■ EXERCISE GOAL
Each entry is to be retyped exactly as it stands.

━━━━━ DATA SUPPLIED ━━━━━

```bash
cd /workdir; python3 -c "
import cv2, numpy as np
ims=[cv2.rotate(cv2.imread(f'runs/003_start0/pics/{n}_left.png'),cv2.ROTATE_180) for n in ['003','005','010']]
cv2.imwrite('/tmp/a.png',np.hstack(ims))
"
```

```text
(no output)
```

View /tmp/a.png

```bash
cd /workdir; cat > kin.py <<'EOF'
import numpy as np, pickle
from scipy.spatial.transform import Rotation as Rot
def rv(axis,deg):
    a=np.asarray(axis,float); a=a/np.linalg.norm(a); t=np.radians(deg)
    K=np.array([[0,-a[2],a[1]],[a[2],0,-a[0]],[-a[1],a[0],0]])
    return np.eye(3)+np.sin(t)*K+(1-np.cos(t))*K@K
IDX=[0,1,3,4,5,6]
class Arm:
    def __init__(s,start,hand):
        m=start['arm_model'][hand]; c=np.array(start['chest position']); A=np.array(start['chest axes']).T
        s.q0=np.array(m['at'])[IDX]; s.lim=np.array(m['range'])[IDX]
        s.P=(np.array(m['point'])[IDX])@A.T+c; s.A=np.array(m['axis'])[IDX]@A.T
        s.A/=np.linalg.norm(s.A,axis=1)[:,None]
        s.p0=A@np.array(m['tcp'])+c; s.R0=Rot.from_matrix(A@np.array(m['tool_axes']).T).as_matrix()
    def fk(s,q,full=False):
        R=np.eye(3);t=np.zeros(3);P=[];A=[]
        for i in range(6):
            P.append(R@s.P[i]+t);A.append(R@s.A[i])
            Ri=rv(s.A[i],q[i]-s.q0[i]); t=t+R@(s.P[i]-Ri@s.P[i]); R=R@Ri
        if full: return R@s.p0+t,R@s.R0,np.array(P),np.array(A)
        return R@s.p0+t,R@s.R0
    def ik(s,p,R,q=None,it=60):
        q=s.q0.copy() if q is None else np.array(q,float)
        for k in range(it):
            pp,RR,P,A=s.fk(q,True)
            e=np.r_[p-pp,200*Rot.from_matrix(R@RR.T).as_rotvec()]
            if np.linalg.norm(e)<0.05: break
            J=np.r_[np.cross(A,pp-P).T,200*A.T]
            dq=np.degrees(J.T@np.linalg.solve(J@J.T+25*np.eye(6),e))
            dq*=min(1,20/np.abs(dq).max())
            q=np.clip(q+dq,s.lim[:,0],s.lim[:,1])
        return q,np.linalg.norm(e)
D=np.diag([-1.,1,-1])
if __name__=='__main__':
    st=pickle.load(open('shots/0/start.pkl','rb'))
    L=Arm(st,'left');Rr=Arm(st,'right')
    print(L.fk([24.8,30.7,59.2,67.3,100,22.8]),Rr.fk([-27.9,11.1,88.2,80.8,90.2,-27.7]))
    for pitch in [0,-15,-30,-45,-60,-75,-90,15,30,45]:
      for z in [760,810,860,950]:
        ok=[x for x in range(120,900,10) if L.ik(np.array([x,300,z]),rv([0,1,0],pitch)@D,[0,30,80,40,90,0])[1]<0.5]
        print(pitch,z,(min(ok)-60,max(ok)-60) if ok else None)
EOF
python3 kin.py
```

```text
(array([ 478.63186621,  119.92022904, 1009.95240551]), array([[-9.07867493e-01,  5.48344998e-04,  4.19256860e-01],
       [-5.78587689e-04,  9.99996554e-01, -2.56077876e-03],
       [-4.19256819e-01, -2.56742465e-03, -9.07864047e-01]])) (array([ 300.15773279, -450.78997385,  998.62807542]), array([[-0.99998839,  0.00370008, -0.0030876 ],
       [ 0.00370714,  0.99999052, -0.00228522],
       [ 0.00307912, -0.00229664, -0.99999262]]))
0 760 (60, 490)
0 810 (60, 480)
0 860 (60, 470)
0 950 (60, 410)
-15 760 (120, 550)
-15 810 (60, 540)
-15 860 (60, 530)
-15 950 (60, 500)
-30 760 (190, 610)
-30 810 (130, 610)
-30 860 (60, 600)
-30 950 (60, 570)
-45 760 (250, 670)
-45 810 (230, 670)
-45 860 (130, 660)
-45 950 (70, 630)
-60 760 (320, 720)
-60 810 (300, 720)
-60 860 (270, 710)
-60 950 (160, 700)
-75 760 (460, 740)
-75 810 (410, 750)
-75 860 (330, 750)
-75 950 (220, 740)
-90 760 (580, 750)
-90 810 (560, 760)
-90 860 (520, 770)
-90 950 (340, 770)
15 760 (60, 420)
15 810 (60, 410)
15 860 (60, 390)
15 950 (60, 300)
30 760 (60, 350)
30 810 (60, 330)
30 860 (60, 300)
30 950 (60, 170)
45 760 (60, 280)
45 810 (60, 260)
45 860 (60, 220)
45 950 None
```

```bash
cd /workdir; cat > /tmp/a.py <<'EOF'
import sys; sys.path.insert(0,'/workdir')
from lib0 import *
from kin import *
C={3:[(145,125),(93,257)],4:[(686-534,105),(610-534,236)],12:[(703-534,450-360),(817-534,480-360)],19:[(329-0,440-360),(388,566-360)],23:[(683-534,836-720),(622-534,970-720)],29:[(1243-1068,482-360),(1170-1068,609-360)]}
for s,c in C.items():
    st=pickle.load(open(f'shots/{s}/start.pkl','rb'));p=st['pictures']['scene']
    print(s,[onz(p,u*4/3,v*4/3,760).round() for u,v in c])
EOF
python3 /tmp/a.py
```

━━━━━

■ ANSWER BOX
```bash
cd /workdir; python3 -c "
import cv2, numpy as np
ims=[cv2.rotate(cv2.imread(f'runs/003_start0/pics/{n}_left.png'),cv2.ROTATE_180) for n in ['003','005','010']]
cv2.imwrite('/tmp/a.png',np.hstack(ims))
"
```

```text
(no output)
```

View /tmp/a.png

```bash
cd /workdir; cat > kin.py <<'EOF'
import numpy as np, pickle
from scipy.spatial.transform import Rotation as Rot
def rv(axis,deg):
    a=np.asarray(axis,float); a=a/np.linalg.norm(a); t=np.radians(deg)
    K=np.array([[0,-a[2],a[1]],[a[2],0,-a[0]],[-a[1],a[0],0]])
    return np.eye(3)+np.sin(t)*K+(1-np.cos(t))*K@K
IDX=[0,1,3,4,5,6]
class Arm:
    def __init__(s,start,hand):
        m=start['arm_model'][hand]; c=np.array(start['chest position']); A=np.array(start['chest axes']).T
        s.q0=np.array(m['at'])[IDX]; s.lim=np.array(m['range'])[IDX]
        s.P=(np.array(m['point'])[IDX])@A.T+c; s.A=np.array(m['axis'])[IDX]@A.T
        s.A/=np.linalg.norm(s.A,axis=1)[:,None]
        s.p0=A@np.array(m['tcp'])+c; s.R0=Rot.from_matrix(A@np.array(m['tool_axes']).T).as_matrix()
    def fk(s,q,full=False):
        R=np.eye(3);t=np.zeros(3);P=[];A=[]
        for i in range(6):
            P.append(R@s.P[i]+t);A.append(R@s.A[i])
            Ri=rv(s.A[i],q[i]-s.q0[i]); t=t+R@(s.P[i]-Ri@s.P[i]); R=R@Ri
        if full: return R@s.p0+t,R@s.R0,np.array(P),np.array(A)
        return R@s.p0+t,R@s.R0
    def ik(s,p,R,q=None,it=60):
        q=s.q0.copy() if q is None else np.array(q,float)
        for k in range(it):
            pp,RR,P,A=s.fk(q,True)
            e=np.r_[p-pp,200*Rot.from_matrix(R@RR.T).as_rotvec()]
            if np.linalg.norm(e)<0.05: break
            J=np.r_[np.cross(A,pp-P).T,200*A.T]
            dq=np.degrees(J.T@np.linalg.solve(J@J.T+25*np.eye(6),e))
            dq*=min(1,20/np.abs(dq).max())
            q=np.clip(q+dq,s.lim[:,0],s.lim[:,1])
        return q,np.linalg.norm(e)
D=np.diag([-1.,1,-1])
if __name__=='__main__':
    st=pickle.load(open('shots/0/start.pkl','rb'))
    L=Arm(st,'left');Rr=Arm(st,'right')
    print(L.fk([24.8,30.7,59.2,67.3,100,22.8]),Rr.fk([-27.9,11.1,88.2,80.8,90.2,-27.7]))
    for pitch in [0,-15,-30,-45,-60,-75,-90,15,30,45]:
      for z in [760,810,860,950]:
        ok=[x for x in range(120,900,10) if L.ik(np.array([x,300,z]),rv([0,1,0],pitch)@D,[0,30,80,40,90,0])[1]<0.5]
        print(pitch,z,(min(ok)-60,max(ok)-60) if ok else None)
EOF
python3 kin.py
```

```text
(array([ 478.63186621,  119.92022904, 1009.95240551]), array([[-9.07867493e-01,  5.48344998e-04,  4.19256860e-01],
       [-5.78587689e-04,  9.99996554e-01, -2.56077876e-03],
       [-4.19256819e-01, -2.56742465e-03, -9.07864047e-01]])) (array([ 300.15773279, -450.78997385,  998.62807542]), array([[-0.99998839,  0.00370008, -0.0030876 ],
       [ 0.00370714,  0.99999052, -0.00228522],
       [ 0.00307912, -0.00229664, -0.99999262]]))
0 760 (60, 490)
0 810 (60, 480)
0 860 (60, 470)
0 950 (60, 410)
-15 760 (120, 550)
-15 810 (60, 540)
-15 860 (60, 530)
-15 950 (60, 500)
-30 760 (190, 610)
-30 810 (130, 610)
-30 860 (60, 600)
-30 950 (60, 570)
-45 760 (250, 670)
-45 810 (230, 670)
-45 860 (130, 660)
-45 950 (70, 630)
-60 760 (320, 720)
-60 810 (300, 720)
-60 860 (270, 710)
-60 950 (160, 700)
-75 760 (460, 740)
-75 810 (410, 750)
-75 860 (330, 750)
-75 950 (220, 740)
-90 760 (580, 750)
-90 810 (560, 760)
-90 860 (520, 770)
-90 950 (340, 770)
15 760 (60, 420)
15 810 (60, 410)
15 860 (60, 390)
15 950 (60, 300)
30 760 (60, 350)
30 810 (60, 330)
30 860 (60, 300)
30 950 (60, 170)
45 760 (60, 280)
45 810 (60, 260)
45 860 (60, 220)
45 950 None
```

```bash
cd /workdir; cat > /tmp/a.py <<'EOF'
import sys; sys.path.insert(0,'/workdir')
from lib0 import *
from kin import *
C={3:[(145,125),(93,257)],4:[(686-534,105),(610-534,236)],12:[(703-534,450-360),(817-534,480-360)],19:[(329-0,440-360),(388,566-360)],23:[(683-534,836-720),(622-534,970-720)],29:[(1243-1068,482-360),(1170-1068,609-360)]}
for s,c in C.items():
    st=pickle.load(open(f'shots/{s}/start.pkl','rb'));p=st['pictures']['scene']
    print(s,[onz(p,u*4/3,v*4/3,760).round() for u,v in c])
EOF
python3 /tmp/a.py
```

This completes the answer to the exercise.